I was wondering if anyone before has used Eddy 3D as an input to simulate outdoor thermal comfort? I am working on a GH setup that should optimize courtyard dimensions to accelerate wind and increase shading to improve thermal comfort for outdoor and indoor. I am using:
LB incident radiation (geometry: courtyard walls and floor, context: the whole house) to surface temperatures.
-LB human to Sky relation (with LB generate point grid connected to courtyard walls and floor)
and Eddy 3D where I am using the wind factor annual as an input to UTCI wind velocity.
Hey,
You can use UTCI comfort map component to calculate the solar radiation and input the air speeds via submitting a csv file. You can find examples of the wind inputs on this forum.
Cheers
Thanks Dimtry, I know we can do that via using an excel sheet or a direct input from epw file. But here in this case, I am testing different courtyard dimensions impact on wind velocity/ air speed through Eddy 3D, would that be a valid approach?
But the question from @noura2586 may not be answered through that approach.

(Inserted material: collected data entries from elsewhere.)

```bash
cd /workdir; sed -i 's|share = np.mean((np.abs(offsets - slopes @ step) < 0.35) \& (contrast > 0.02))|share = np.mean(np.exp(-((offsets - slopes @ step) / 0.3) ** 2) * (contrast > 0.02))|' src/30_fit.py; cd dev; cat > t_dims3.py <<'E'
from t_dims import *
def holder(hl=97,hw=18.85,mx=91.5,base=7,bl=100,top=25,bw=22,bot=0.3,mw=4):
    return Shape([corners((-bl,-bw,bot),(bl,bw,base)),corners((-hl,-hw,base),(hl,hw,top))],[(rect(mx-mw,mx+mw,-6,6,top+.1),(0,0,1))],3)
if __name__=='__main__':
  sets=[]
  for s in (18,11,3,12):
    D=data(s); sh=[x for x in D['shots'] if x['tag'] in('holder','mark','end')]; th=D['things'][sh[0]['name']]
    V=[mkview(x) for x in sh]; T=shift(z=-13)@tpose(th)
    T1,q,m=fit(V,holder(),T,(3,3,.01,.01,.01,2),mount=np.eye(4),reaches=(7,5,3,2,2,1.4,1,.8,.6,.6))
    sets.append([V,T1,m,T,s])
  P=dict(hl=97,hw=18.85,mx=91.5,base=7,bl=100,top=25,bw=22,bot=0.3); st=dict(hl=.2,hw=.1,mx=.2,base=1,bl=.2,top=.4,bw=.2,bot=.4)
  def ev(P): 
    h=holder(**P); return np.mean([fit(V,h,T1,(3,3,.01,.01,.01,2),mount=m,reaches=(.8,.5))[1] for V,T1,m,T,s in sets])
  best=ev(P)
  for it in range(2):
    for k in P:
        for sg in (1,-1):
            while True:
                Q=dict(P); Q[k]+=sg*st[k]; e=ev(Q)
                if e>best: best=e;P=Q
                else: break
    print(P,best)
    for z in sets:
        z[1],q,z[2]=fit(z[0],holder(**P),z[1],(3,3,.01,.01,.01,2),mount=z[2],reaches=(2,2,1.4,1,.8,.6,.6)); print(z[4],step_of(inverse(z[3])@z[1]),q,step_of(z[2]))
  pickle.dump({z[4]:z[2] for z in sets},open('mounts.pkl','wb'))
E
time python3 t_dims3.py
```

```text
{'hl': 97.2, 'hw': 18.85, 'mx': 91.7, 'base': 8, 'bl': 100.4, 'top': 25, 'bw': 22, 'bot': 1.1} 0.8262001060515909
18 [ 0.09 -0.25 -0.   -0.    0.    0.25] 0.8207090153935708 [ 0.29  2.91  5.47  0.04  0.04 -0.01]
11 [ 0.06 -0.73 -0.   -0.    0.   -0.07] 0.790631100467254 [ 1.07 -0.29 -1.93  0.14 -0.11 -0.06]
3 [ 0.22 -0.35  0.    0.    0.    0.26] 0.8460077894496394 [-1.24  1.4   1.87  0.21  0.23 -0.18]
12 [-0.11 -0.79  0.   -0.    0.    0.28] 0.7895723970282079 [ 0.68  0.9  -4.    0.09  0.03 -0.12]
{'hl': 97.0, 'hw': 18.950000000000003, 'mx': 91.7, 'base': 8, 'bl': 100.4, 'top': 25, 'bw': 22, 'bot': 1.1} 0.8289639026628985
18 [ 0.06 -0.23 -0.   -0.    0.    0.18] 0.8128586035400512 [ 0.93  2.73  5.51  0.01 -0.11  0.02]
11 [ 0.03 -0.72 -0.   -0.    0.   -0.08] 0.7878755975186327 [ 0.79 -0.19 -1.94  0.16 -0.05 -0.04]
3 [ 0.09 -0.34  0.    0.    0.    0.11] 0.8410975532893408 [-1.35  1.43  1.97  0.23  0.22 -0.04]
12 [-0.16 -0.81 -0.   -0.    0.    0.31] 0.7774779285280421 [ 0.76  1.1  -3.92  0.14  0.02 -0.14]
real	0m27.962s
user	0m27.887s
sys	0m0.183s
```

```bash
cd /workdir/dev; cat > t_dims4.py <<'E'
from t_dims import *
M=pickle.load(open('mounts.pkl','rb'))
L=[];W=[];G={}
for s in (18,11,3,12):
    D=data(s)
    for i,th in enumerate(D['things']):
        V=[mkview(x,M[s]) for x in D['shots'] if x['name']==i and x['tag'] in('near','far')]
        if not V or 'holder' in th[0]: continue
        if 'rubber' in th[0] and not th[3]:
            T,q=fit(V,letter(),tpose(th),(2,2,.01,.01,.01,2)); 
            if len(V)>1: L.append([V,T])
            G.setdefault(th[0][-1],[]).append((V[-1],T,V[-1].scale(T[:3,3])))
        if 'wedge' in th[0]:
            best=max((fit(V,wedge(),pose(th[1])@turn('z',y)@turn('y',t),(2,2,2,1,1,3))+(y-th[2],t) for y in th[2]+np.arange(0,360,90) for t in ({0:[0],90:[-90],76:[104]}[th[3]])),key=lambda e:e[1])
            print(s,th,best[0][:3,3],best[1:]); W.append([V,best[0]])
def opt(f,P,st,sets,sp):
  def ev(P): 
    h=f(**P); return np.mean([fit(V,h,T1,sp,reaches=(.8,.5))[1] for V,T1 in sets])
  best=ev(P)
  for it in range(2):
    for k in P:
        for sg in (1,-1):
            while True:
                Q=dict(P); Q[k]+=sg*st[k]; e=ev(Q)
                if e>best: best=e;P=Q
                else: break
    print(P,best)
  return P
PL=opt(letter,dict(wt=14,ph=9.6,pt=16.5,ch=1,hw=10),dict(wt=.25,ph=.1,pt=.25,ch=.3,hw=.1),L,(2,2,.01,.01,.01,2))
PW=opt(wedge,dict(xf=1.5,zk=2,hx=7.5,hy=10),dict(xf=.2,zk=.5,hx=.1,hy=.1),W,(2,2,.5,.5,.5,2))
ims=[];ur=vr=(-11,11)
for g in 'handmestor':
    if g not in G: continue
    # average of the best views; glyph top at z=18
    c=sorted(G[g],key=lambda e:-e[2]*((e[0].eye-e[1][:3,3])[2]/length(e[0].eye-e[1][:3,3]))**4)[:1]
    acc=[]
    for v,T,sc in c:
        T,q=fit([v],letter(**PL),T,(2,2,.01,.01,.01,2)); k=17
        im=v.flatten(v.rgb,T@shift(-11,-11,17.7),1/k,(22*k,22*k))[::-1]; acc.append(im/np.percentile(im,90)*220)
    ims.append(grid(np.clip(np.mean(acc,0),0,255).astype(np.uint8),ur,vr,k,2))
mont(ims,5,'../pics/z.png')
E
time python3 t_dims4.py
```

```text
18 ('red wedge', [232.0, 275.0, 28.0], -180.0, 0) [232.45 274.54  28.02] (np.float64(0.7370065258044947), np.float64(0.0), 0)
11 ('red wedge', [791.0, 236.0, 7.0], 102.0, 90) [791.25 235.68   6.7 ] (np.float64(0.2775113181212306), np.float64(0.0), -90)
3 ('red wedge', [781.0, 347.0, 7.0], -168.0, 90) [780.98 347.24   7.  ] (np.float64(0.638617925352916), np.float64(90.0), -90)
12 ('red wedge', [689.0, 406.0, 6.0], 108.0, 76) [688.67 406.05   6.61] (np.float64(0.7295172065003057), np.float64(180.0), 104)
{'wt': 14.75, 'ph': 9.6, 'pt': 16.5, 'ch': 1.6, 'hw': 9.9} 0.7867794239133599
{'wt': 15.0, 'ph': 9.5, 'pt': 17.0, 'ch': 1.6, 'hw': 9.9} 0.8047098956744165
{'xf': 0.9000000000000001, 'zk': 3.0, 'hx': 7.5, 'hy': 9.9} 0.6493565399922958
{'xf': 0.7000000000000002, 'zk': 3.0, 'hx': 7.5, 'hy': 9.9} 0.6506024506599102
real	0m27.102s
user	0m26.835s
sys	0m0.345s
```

I recommend the following articles. While the first one discusses the gap in data exchange between BEM and CFD-based Urban Microclimate Modeling (UMM) tools, the second one outlines a way forward to input near-surface resolution microclimate data from CFD-based UMM in BEM (bypassing EPW).
The two-way data exchange between CFD-based UMM and BEM tools (called coupling) is crucial to account both building indoor and outdoor impacts simultaneously. Due to high computational costs of CFD-based UMM tools, it is challenging to perform.
Thank you, @Naga, for your input—it is very much appreciated, especially given the excellent work you have shared in previous threads. Both papers are highly valuable learning resources. However, I realized that developing a single workflow that simultaneously accounts for both indoor and outdoor thermal comfort may be unnecessarily complex. I have therefore decided to split the workflow into two distinct phases, each targeting a specific thermal comfort objective.
My current approach for outdoor thermal comfort and courtyard geometry minimizationn involves running two successive optimization rounds:
Wind-driven comfort optimization
The first round focuses on enhancing wind velocities for three different wind directions by optimizing courtyard opening configurations. This follows a methodology similar to that presented in *“Research on the wind environment in an enclosed courtyard: Effect of the opening position, size, and wind angle.”
Adjusted wind velocities within the courtyard probe points are obtained from Eddy3D simulations and fed into an optimization component (Wallacei). The resulting geometries then undergo a second optimization cycle, during which a full Honeybee (HB) model is employed to derive shortwave radiation. This is where the outdoor surface temperatures are passed first to the SVF component, and then to the outdoor MRT calculation.
I will attach my file tomorrow as currently the system I work on is not available. I would appreciate your thoughts on this?